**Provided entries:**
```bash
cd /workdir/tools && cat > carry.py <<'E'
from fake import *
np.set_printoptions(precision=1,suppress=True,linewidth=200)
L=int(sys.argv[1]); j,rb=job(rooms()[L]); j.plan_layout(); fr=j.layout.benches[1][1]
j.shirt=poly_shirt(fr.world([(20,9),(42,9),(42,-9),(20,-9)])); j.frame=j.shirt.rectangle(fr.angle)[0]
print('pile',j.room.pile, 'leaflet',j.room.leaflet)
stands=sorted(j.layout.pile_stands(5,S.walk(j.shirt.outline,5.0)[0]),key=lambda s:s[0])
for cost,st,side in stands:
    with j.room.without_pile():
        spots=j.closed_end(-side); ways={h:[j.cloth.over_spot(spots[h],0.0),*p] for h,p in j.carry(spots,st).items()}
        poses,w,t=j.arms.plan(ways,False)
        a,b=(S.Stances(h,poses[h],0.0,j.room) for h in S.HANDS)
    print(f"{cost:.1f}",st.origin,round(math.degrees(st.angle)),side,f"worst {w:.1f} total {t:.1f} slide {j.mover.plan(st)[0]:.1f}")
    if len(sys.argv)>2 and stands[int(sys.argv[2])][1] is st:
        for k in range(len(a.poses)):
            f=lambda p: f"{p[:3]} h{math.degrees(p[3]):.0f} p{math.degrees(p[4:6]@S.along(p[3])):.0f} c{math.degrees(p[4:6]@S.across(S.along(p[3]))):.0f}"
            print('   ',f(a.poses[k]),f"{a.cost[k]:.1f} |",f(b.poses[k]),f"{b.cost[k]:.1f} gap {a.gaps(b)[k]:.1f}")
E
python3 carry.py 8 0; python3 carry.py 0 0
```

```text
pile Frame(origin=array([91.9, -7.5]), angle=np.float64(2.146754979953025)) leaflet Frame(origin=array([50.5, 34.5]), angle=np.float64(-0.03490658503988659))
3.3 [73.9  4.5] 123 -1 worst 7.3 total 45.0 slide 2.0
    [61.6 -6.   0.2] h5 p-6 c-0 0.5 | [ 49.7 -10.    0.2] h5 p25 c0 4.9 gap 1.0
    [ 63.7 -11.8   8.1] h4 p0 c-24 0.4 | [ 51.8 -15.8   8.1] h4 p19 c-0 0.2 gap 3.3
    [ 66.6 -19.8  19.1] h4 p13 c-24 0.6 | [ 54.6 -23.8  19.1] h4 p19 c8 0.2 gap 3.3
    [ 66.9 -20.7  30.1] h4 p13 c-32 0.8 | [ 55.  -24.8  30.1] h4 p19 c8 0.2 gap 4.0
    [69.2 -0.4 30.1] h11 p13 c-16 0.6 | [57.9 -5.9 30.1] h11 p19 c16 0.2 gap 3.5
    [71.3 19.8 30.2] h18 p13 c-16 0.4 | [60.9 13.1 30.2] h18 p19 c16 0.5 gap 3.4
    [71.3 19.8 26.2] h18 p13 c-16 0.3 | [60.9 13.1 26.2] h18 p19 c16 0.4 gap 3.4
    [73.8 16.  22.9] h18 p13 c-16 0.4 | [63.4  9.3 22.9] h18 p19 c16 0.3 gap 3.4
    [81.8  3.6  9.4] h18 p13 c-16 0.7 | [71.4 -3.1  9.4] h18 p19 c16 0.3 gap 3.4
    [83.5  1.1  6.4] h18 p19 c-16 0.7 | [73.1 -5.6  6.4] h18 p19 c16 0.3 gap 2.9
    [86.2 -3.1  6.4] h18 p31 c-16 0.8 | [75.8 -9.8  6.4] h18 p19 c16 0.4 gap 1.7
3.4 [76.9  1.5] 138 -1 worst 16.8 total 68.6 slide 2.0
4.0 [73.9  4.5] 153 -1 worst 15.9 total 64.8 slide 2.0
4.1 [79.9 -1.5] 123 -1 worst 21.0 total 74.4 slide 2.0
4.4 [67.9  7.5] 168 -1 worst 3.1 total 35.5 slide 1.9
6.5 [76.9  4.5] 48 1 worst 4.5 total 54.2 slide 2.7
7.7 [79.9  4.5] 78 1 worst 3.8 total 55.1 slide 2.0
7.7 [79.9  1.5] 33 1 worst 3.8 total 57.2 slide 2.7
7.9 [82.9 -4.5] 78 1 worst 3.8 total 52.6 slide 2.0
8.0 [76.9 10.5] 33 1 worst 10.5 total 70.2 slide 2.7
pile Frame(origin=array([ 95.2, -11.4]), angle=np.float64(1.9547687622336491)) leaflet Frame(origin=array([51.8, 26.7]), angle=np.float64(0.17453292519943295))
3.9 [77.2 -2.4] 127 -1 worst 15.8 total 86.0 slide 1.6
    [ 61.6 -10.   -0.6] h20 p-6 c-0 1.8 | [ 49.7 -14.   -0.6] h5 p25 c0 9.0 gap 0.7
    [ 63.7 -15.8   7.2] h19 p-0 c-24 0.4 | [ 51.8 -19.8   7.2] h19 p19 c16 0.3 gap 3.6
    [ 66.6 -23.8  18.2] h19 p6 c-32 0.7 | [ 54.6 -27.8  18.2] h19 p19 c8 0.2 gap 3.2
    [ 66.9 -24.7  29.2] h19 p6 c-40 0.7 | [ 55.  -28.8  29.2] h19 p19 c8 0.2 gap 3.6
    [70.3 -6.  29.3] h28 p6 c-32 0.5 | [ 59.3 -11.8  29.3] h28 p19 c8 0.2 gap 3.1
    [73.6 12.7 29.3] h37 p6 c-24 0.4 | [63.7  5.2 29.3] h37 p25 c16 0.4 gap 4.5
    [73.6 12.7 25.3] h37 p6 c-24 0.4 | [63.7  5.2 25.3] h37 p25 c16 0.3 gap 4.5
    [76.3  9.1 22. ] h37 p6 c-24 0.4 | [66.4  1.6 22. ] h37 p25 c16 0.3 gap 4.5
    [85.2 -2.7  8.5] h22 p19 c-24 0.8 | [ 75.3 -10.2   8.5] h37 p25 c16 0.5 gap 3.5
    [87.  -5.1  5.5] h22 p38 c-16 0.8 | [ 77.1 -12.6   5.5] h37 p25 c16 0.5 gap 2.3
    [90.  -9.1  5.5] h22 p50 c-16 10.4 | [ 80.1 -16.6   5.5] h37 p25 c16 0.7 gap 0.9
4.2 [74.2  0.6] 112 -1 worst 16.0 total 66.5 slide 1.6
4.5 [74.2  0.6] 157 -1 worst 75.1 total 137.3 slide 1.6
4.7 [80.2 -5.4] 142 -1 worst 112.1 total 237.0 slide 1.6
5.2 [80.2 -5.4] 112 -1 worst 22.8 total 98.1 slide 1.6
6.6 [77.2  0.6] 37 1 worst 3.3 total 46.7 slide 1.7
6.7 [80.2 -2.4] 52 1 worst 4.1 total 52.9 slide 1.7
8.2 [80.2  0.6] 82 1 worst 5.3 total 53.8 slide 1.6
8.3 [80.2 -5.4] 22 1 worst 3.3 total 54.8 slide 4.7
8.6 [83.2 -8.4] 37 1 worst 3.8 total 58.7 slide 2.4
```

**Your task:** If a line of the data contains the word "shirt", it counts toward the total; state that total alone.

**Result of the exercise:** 2